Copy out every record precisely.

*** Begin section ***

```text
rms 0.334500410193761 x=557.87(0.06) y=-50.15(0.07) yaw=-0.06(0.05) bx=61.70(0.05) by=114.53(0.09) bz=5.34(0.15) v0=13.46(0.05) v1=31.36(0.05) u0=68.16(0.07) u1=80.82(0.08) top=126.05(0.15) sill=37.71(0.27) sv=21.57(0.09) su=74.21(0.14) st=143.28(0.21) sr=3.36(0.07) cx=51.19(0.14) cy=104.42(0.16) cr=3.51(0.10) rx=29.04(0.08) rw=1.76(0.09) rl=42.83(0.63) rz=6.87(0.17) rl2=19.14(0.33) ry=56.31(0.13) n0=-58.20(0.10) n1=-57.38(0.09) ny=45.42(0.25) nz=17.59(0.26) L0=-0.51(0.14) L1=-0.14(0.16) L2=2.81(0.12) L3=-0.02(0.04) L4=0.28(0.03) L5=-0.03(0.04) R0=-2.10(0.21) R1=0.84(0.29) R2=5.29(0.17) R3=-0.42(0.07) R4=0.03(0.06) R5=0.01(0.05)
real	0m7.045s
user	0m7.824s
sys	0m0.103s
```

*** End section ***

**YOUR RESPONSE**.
```text
rms 0.334500410193761 x=557.87(0.06) y=-50.15(0.07) yaw=-0.06(0.05) bx=61.70(0.05) by=114.53(0.09) bz=5.34(0.15) v0=13.46(0.05) v1=31.36(0.05) u0=68.16(0.07) u1=80.82(0.08) top=126.05(0.15) sill=37.71(0.27) sv=21.57(0.09) su=74.21(0.14) st=143.28(0.21) sr=3.36(0.07) cx=51.19(0.14) cy=104.42(0.16) cr=3.51(0.10) rx=29.04(0.08) rw=1.76(0.09) rl=42.83(0.63) rz=6.87(0.17) rl2=19.14(0.33) ry=56.31(0.13) n0=-58.20(0.10) n1=-57.38(0.09) ny=45.42(0.25) nz=17.59(0.26) L0=-0.51(0.14) L1=-0.14(0.16) L2=2.81(0.12) L3=-0.02(0.04) L4=0.28(0.03) L5=-0.03(0.04) R0=-2.10(0.21) R1=0.84(0.29) R2=5.29(0.17) R3=-0.42(0.07) R4=0.03(0.06) R5=0.01(0.05)
real	0m7.045s
user	0m7.824s
sys	0m0.103s
```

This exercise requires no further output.